Il va de soi que chacun devrait à la fois s'inspirer des recherches des autres et développer ses propres domaines de recherche personnels.
Comment créer un groupe d'individus différenciés
Un groupe n'est pas contraint de se polariser si l'intention de base est différente de ce qu'elle est habituellement, c'est-à-dire si la personnalité fondatrice refuse d'être clonée. Au lieu d'utiliser son énergie à créer des copies d'elle-même (ce qui est la tendance naturelle des deux côtés), elle peut l'utiliser pour pousser l'autre à se développer selon ses aspirations propres, qu'il faut commencer par faire émerger. C'est la partie la plus difficile, car la plupart des gens ne savent pas ce qu'ils veulent en réalité. On ne peut pas vouloir fonder un groupe à partir d'individus qui savent déjà ce qu'ils veulent, car ce sont soit des individualistes qui ne s'intéressent qu'à eux-mêmes, soit des maîtres. Il faut donc le faire à partir de personnes "ordinaires" qui ne savent pas ce qui leur convient, et leur donner l'énergie "spirituelle" pour le trouver, dans une perspective d'échange.
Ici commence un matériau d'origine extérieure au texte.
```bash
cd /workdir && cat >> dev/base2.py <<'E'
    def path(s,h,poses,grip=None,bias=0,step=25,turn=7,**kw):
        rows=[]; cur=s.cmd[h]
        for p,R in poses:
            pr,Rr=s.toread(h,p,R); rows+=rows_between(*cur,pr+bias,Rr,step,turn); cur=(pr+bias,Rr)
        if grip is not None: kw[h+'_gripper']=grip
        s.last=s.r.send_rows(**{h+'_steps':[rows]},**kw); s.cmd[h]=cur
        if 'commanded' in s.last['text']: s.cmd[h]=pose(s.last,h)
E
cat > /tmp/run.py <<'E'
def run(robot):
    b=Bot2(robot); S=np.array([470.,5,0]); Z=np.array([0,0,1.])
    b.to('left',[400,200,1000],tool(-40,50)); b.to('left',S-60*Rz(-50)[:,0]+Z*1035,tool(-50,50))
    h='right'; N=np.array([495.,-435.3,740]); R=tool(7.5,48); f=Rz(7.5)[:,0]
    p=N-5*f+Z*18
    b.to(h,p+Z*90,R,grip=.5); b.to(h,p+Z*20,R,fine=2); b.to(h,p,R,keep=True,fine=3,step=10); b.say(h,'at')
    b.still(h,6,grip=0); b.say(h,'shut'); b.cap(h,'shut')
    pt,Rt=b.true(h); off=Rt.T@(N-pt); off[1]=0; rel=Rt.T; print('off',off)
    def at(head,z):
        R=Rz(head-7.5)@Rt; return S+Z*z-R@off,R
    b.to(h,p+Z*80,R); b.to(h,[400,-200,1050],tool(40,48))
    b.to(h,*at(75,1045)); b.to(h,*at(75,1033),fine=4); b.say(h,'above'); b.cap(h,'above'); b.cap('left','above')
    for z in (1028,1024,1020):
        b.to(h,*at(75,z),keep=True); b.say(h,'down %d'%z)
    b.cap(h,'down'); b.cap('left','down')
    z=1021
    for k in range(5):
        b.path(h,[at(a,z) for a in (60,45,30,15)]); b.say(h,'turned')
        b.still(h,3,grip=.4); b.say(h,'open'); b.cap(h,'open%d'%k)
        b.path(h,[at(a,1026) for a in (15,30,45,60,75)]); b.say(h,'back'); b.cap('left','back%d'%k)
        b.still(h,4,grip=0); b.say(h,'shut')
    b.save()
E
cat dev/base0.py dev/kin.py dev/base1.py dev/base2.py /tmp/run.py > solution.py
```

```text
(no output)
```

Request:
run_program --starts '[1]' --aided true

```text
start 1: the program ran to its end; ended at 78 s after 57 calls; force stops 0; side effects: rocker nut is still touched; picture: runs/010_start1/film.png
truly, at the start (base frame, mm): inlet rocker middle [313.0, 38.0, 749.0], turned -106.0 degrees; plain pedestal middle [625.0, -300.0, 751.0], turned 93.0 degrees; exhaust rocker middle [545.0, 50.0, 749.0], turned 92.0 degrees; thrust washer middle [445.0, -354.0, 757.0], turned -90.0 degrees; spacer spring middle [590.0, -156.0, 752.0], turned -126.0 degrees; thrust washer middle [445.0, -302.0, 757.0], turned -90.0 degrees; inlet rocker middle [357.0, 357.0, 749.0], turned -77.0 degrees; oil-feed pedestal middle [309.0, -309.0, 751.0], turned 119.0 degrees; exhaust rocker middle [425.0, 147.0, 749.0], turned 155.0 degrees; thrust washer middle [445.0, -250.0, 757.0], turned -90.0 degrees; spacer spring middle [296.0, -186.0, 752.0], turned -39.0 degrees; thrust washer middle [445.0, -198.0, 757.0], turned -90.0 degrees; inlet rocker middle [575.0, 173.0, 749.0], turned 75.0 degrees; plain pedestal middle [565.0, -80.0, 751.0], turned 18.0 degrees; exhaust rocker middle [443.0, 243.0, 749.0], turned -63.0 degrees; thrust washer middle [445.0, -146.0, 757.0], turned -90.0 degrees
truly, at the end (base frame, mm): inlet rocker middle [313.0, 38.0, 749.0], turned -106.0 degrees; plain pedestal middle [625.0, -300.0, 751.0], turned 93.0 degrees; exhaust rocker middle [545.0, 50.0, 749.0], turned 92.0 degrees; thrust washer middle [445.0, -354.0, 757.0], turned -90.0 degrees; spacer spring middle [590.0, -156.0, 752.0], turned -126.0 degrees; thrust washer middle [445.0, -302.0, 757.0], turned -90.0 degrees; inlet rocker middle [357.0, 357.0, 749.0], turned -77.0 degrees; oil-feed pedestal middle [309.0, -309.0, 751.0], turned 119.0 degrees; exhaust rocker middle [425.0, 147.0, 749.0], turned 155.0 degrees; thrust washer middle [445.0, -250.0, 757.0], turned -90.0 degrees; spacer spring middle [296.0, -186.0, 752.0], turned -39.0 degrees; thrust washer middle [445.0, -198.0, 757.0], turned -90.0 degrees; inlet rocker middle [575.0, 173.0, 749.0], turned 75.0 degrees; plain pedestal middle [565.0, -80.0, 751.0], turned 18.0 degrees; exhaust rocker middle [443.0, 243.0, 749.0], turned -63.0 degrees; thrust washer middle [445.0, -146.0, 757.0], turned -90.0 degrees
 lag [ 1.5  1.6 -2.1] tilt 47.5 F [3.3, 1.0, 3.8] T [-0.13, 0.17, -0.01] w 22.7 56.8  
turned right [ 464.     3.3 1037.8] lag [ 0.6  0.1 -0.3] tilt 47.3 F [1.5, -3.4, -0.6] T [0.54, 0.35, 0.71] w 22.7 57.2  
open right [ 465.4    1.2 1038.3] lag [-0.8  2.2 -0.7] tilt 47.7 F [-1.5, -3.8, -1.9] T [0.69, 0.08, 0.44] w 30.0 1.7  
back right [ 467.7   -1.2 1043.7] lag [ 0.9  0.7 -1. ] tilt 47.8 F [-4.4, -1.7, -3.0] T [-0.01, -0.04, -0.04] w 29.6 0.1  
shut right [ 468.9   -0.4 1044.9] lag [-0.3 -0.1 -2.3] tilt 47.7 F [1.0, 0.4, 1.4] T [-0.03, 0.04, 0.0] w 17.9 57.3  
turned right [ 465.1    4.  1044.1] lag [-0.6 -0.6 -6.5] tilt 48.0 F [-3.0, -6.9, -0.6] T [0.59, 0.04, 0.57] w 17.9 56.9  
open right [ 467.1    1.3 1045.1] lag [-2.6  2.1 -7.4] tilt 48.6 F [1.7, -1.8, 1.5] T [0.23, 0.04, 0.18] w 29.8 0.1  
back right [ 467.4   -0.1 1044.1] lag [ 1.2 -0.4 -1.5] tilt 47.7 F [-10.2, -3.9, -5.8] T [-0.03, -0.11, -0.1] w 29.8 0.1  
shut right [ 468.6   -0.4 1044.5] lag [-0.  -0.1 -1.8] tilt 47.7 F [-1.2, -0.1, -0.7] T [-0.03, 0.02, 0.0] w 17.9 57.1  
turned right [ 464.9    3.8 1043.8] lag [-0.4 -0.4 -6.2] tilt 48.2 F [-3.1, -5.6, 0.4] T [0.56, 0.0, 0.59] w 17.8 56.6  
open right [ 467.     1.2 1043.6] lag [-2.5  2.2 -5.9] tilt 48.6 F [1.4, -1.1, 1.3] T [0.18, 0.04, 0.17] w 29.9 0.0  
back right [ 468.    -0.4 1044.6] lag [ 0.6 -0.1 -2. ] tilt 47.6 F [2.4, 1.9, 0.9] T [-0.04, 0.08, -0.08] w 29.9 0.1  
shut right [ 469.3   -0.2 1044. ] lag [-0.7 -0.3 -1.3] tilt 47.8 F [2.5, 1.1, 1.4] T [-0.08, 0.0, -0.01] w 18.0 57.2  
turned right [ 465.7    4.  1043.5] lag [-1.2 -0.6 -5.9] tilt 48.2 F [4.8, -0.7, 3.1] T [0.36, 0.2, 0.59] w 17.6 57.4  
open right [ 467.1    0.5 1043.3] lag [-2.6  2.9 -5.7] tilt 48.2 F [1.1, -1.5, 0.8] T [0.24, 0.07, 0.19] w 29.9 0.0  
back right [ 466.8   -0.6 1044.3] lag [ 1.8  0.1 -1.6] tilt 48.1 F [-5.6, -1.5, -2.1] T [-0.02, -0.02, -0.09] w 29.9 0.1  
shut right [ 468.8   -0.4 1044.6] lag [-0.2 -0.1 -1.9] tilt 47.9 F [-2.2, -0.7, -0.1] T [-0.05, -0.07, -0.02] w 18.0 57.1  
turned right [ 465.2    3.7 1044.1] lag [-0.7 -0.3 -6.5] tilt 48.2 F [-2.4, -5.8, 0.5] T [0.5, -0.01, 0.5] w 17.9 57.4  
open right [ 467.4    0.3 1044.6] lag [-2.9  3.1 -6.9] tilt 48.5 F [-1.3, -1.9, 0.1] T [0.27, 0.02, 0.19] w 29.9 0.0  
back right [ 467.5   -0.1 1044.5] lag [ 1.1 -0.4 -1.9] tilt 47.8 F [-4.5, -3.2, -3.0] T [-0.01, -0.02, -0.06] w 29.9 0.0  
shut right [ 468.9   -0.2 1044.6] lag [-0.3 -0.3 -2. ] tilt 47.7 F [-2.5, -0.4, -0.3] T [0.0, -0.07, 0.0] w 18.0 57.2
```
Par ailleurs, il convient que la personnalité fondatrice génère une relation parfaite, qui sera un modèle pour les autres. De la sorte, l'élément de base du groupe ne sera pas l'individu, mais un type de relation. Une relation n'étant pas une objet, surtout si elle est "parfaite", la copie n'est pas possible.
Comme on s'en doute, de telles relations vont générer des enfants, lequels enfants baigneront dès l'origine dans ce nouveau modèle, qui a la même base que le modèle traditionnel (l'amour du prochain), mais qui ajoute en plus la créativité personnelle, en sorte qu'ils seront capables de le pousser plus loin.